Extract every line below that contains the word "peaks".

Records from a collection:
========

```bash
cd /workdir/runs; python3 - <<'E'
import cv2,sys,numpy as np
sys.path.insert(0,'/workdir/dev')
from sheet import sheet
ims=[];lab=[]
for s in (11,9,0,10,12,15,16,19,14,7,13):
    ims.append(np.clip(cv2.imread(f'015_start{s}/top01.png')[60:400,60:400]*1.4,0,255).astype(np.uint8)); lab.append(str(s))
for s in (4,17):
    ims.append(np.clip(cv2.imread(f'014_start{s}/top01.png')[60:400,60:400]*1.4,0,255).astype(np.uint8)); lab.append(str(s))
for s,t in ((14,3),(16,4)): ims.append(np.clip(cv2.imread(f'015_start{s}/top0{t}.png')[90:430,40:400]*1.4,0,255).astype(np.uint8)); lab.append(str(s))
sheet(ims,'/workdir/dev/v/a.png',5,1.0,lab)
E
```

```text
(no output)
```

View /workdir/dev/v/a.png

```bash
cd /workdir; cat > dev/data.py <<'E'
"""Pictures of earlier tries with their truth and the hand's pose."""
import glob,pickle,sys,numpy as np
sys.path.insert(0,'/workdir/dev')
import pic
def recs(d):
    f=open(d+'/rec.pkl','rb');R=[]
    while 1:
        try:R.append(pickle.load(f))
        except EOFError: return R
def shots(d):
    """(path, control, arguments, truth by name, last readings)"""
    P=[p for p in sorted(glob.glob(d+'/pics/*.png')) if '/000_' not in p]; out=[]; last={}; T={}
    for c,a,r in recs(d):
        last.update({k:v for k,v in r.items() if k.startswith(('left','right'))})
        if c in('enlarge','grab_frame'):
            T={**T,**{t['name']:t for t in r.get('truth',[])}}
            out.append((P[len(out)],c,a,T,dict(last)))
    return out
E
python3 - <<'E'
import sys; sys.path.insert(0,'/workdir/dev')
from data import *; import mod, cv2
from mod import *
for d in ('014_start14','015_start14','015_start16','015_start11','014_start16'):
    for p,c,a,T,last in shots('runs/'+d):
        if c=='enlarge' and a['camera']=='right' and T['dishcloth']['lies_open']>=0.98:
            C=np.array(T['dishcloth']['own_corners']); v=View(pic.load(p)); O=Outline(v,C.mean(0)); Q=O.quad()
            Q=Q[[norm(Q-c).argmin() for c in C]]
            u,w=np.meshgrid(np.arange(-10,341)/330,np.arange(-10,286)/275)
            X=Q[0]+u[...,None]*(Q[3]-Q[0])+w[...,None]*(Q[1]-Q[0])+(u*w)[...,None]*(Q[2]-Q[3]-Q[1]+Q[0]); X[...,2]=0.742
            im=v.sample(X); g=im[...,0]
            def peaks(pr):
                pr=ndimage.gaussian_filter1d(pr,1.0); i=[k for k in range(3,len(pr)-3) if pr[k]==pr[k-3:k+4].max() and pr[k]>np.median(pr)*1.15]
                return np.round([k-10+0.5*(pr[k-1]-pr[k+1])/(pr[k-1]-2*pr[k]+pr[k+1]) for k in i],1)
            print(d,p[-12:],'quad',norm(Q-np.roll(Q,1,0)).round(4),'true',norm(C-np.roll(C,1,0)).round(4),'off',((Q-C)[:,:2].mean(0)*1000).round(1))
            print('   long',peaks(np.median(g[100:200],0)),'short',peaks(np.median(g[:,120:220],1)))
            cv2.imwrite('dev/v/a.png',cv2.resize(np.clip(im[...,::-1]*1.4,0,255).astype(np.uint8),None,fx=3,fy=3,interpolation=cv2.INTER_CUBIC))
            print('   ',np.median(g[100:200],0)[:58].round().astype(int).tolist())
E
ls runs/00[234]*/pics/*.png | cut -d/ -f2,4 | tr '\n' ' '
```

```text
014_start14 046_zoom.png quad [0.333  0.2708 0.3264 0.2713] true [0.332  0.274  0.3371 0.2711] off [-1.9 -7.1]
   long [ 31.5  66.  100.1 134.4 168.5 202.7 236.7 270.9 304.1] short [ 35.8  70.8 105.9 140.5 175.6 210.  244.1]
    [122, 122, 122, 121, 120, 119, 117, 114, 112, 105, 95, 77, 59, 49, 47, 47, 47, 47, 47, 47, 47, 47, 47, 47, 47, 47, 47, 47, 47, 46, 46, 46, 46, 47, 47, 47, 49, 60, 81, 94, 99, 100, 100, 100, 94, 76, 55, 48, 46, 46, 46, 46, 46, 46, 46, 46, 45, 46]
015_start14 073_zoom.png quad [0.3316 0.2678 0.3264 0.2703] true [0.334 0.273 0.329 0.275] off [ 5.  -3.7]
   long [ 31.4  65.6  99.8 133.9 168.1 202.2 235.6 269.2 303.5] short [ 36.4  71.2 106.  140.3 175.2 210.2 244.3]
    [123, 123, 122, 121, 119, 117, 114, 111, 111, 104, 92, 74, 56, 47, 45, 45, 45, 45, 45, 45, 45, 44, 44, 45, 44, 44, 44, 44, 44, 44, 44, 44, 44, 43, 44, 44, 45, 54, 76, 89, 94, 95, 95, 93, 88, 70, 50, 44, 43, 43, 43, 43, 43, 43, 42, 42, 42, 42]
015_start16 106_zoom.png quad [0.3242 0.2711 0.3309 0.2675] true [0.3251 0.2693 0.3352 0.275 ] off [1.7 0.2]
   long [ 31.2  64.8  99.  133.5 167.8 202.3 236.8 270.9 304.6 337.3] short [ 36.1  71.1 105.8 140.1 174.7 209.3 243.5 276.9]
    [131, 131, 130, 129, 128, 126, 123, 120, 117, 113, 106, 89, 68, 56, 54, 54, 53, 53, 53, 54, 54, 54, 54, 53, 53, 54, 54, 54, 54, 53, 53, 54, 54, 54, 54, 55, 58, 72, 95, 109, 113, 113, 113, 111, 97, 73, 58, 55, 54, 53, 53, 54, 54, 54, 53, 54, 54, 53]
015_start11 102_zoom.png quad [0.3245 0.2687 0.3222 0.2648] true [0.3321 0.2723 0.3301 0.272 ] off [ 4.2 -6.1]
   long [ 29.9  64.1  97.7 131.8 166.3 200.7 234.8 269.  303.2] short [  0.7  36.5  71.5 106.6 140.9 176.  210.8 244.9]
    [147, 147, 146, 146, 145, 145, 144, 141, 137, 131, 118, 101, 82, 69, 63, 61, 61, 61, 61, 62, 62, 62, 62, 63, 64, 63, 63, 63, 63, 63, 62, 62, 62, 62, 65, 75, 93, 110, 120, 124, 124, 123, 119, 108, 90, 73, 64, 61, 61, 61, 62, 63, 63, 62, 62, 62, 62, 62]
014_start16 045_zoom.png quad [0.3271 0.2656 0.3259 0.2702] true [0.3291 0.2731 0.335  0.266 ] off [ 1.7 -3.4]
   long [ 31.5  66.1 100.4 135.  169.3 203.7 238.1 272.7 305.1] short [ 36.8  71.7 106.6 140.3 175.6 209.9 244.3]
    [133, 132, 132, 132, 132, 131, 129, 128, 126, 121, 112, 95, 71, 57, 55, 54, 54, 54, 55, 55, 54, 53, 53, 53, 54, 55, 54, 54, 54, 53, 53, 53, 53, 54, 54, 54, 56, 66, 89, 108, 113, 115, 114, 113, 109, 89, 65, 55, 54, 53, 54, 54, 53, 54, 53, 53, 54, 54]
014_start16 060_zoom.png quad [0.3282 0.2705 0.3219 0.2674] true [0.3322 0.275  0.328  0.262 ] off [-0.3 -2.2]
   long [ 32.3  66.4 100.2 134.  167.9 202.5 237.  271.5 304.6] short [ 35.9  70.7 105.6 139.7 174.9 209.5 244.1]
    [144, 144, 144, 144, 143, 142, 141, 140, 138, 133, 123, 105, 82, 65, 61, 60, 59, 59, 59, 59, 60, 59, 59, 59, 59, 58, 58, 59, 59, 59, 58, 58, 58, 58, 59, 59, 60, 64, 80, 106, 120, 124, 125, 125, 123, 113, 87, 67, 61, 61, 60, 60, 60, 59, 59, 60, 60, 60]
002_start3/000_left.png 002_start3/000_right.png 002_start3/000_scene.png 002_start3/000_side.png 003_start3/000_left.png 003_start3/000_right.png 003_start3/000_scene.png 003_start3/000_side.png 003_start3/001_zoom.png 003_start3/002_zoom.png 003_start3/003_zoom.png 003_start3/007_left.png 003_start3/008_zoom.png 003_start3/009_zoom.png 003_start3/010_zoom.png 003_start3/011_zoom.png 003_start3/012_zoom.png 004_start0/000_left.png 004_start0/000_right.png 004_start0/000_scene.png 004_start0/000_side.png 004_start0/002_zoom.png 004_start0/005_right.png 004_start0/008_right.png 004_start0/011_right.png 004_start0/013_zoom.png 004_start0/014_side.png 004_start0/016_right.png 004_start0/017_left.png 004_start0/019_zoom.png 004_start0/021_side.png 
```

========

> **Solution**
            def peaks(pr):
            print('   long',peaks(np.median(g[100:200],0)),'short',peaks(np.median(g[:,120:220],1)))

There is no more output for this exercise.